Of note is that, according to data disclosed by China Merchants Bank, as of the end of 2025, the bank had 97.451 million credit cards in circulation and 70.1065 million circulation account holders, which were higher than 96.859 million cards and 69.4409 million account holders at the end of 2024. However, in 2025, credit card transaction value still continued to contract, at 4,082.047 billion yuan, down 7.62% year-on-year.
In terms of credit card asset quality, a reporter noted that China Merchants Bank’s credit card NPL ratio in 2025 was 1.74%, down 0.01 percentage points from 2024.

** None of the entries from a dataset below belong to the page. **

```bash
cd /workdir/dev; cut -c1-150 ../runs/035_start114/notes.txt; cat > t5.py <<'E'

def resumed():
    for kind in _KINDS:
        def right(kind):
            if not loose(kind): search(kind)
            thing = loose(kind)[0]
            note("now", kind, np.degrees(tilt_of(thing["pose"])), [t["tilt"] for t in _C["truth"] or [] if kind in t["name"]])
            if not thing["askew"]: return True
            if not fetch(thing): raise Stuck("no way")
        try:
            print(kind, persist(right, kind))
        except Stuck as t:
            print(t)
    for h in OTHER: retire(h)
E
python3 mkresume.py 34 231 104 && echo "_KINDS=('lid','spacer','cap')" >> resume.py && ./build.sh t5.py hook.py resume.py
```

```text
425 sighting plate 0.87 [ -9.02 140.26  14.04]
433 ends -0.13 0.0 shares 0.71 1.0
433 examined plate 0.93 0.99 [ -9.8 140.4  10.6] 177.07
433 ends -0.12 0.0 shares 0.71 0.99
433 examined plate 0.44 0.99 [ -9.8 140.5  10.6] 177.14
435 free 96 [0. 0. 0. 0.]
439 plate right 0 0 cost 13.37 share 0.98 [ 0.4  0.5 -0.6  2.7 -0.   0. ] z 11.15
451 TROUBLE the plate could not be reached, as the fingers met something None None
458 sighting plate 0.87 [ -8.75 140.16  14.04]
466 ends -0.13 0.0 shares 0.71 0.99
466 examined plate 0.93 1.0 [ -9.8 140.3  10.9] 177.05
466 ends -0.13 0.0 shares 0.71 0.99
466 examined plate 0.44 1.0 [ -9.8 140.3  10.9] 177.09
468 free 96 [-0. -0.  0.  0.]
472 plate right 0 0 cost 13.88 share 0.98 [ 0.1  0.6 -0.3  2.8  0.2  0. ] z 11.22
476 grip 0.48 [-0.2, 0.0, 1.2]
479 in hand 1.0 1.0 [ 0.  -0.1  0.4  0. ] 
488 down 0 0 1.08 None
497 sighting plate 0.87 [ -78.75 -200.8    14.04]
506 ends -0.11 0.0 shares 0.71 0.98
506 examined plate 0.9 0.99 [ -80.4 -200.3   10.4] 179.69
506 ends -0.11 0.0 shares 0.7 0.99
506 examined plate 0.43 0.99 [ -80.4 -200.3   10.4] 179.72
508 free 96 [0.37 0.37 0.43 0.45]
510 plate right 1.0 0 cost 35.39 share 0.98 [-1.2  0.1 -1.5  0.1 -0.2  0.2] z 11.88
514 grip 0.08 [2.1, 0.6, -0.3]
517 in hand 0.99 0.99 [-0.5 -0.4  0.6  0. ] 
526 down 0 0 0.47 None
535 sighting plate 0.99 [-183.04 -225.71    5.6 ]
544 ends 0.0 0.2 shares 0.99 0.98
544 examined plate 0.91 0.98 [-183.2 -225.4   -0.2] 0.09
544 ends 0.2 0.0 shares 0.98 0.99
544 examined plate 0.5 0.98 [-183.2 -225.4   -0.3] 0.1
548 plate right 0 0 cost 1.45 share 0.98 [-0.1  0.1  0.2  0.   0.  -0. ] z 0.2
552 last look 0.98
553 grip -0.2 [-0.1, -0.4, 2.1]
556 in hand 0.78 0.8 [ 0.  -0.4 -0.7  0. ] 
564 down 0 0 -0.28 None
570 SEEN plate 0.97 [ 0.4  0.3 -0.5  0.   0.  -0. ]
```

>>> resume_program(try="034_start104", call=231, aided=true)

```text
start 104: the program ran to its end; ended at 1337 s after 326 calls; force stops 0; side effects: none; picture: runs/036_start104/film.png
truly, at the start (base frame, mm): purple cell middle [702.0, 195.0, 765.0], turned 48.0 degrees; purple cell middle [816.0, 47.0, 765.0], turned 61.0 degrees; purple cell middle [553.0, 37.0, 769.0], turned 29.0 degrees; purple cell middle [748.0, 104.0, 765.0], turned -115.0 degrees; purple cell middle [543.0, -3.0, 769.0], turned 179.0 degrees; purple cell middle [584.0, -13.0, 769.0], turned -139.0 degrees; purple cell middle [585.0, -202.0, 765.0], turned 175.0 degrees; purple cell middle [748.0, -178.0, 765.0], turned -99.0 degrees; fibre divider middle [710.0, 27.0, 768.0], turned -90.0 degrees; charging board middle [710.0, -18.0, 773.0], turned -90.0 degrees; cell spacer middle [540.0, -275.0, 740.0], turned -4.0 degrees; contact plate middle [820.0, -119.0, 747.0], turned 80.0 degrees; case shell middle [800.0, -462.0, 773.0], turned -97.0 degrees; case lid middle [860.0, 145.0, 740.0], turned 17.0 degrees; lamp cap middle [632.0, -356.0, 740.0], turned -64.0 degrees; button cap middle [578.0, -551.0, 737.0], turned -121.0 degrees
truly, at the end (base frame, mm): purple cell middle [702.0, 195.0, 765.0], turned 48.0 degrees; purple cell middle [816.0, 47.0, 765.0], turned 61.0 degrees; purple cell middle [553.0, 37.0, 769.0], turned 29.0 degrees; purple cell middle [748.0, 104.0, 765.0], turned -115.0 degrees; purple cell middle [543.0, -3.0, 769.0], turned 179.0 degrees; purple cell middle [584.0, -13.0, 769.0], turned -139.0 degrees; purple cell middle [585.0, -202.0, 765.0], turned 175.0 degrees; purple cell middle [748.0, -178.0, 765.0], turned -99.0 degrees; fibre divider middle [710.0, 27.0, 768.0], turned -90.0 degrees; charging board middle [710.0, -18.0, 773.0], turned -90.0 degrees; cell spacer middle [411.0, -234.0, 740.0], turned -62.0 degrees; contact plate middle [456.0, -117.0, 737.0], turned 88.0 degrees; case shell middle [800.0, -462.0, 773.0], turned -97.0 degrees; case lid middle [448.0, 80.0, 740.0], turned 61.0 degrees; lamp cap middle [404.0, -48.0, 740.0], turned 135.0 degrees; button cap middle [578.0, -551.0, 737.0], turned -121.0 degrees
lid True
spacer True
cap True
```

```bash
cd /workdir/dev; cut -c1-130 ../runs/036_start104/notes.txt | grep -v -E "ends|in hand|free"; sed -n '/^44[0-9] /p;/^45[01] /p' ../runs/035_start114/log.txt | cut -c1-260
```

But overall retail loans still showed an upward trend in NPL ratios. For personal housing loans, a reporter noted that China Merchants Bank’s personal housing loan NPL ratio was 0.51%, up 0.03 percentage points from the end of the previous year; the special-mention loan ratio was 1.57%, up 0.29 percentage points from the end of the previous year; and the overdue loan ratio was 0.87%, up 0.06 percentage points from the end of the previous year.
China Merchants Bank said it has always adhered to regular monitoring and revaluation of the value of existing pledged collateral, and adjusts the value of pledged assets in a timely manner. As of the end of the reporting period, the weighted average collateralization ratio for personal housing loans was 40.59%, up 3.44 percentage points from the end of the previous year; collateral remained sufficient and stable, and overall risk in the personal housing loan business was controllable.
For micro and small loans, China Merchants Bank’s loans and advances balance was 873.559 billion yuan. The NPL ratio rose sharply from 0.79% to 1.22%, and the overdue loan ratio also rose from 0.97% to 1.43%.
However, China Merchants Bank’s corporate loan NPL ratio saw a significant decline, dropping from 1.01% in 2024 to 0.84% in 2025, which drove the bank’s overall NPL ratio down from 0.95% to 0.94%.